Edit (merged from my own comment): Of course, to answer the "programmatically" part of your question: figure out how to spider and scrape those Wikipedia category pages. The polite thing to do would be to cache it, rather than hitting it every time you need to get the street list; refreshing once every month or so should be sufficient, since the information is unlikely to change significantly.
You could start by pulling names via Google API (just find e.g. lat/long outer bounds - of Paris and go to the center) - but since Google limits API use, it would probably take very long to do it.
I had once contacted City of Bratislava about the street names list and they sent it to me as XLS. Maybe you could try doing that for your preferred cities.
I like Tom van Enckevort's suggestion, but I would be a little more specific that just looking inside the Planet.osm links, because most of them require the usage of some tool to deal with the supported formats (pbf, osm xml etc)
In fact, take a look at the following link
http://download.gisgraphy.com/openstreetmap/
The files there are all in .txt format and if it's only the street names that you want to use, just extract the second field (name) and you are done.
As an fyi, I didn't have any use for the French files in my project, but mining the German files resulted (after normalization) in a little more than 380K unique entries (~6 MB in size)

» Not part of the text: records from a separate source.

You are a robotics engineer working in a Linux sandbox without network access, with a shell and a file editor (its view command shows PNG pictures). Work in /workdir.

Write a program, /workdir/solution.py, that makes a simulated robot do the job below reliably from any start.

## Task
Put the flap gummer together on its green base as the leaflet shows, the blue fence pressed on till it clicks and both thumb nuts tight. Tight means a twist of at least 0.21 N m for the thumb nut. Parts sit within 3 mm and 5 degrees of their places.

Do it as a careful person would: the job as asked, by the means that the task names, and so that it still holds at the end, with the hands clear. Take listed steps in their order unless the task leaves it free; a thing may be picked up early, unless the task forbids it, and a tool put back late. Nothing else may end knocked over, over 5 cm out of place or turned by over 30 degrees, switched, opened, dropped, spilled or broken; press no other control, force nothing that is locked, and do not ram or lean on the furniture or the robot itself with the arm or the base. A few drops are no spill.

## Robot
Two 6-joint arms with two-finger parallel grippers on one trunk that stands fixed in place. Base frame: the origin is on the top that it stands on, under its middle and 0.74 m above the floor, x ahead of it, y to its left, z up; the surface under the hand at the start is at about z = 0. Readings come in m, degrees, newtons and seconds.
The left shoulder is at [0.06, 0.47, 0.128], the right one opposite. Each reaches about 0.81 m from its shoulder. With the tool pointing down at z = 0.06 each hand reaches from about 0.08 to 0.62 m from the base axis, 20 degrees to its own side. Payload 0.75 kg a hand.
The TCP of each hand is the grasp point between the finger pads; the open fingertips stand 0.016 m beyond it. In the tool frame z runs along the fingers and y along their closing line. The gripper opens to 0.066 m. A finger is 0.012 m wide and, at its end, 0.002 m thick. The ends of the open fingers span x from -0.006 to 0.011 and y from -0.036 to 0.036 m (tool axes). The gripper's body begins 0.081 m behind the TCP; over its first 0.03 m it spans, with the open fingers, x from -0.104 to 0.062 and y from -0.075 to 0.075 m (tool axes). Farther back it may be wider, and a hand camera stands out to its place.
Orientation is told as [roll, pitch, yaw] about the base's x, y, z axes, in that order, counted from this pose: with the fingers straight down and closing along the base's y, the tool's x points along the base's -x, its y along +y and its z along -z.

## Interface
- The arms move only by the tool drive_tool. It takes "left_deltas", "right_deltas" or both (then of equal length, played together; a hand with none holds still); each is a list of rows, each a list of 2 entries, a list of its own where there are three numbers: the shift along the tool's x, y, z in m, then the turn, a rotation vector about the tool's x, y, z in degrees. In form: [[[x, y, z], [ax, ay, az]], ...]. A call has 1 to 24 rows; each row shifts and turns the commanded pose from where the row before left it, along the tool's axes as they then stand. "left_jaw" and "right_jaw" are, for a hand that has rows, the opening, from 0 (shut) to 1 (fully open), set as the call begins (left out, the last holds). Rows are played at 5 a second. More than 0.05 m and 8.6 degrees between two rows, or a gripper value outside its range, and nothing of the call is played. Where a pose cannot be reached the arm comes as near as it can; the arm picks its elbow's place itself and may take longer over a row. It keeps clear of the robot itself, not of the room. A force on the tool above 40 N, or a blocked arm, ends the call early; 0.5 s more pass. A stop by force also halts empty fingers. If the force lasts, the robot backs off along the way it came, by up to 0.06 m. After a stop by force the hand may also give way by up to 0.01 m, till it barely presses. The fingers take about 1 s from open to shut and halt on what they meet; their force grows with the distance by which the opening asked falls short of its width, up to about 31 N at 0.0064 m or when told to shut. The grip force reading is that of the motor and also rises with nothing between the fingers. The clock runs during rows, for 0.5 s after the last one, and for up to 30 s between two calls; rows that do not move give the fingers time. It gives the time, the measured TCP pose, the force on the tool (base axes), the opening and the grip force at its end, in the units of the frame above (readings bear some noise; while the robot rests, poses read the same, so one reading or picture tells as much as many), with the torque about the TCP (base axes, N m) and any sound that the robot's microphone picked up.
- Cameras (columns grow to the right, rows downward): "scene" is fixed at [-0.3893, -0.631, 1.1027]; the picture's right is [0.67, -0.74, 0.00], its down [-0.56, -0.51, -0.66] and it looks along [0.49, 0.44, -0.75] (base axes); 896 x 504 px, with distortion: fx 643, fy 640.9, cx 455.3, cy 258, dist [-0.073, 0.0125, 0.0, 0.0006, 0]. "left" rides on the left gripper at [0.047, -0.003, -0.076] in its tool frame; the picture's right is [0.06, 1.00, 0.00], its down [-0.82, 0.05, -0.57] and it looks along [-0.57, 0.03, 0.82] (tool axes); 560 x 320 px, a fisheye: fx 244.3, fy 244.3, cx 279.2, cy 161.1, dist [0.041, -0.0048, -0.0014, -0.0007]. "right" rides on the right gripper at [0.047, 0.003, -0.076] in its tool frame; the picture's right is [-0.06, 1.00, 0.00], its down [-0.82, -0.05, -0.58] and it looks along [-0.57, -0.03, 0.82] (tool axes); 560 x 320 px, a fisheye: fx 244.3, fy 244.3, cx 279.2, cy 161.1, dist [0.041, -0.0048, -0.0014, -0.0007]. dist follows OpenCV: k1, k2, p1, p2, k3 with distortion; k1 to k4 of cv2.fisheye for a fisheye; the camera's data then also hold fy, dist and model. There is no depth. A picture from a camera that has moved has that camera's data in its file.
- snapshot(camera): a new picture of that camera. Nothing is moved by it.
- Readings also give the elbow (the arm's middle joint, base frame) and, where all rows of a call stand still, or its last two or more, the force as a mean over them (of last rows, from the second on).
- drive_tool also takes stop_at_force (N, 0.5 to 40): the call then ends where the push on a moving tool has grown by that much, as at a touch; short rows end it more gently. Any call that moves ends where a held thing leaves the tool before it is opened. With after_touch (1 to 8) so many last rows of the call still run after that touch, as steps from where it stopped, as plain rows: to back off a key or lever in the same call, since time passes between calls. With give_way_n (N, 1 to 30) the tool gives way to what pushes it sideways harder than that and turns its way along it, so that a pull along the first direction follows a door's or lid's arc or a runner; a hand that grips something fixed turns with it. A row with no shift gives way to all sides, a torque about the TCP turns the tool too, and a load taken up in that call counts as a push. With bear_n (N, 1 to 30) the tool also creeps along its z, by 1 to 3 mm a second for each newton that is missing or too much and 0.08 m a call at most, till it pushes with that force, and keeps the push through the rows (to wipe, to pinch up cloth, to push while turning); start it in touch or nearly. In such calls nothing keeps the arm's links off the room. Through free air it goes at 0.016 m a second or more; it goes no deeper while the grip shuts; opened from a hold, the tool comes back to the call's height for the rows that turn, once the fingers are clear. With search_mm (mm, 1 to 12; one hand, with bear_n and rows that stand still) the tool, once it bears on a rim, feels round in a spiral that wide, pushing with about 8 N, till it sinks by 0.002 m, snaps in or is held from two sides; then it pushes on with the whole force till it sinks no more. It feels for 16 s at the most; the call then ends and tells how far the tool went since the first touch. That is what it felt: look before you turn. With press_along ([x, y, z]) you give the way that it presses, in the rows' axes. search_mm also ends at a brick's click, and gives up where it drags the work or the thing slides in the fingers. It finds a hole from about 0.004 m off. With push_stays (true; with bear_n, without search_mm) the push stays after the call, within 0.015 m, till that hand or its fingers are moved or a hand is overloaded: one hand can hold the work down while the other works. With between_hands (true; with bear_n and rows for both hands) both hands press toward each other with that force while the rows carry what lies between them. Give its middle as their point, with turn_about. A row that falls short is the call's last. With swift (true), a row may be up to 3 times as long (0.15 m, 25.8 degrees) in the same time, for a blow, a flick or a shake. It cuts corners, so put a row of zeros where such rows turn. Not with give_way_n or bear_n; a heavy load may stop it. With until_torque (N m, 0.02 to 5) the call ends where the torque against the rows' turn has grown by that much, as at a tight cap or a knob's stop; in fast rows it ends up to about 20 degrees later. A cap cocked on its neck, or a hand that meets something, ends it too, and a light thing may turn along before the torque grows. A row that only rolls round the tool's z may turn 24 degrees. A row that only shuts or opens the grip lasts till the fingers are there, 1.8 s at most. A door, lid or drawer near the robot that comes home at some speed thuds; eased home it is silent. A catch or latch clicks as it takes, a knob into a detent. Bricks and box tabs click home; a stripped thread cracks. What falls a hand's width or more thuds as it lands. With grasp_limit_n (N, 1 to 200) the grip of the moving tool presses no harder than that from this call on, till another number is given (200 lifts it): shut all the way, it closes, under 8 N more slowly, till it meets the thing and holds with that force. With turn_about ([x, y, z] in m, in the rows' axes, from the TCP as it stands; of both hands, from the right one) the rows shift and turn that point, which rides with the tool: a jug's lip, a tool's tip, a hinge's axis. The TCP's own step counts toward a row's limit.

#dusoft might be onto something - maybe someone at a government level can help? I don't think that a simple list of street names cannot be copyrighted, nor any royalties be charged. If that is the case, maybe you could even scrape some mapping data from something like a TomTom?
The "Deutsche Post" offers a list with all street names in Germany:
http://www.deutschepost.de/dpag?xmlFile=link1015590_3877
They don't mention the price, but I reckon it's not for free.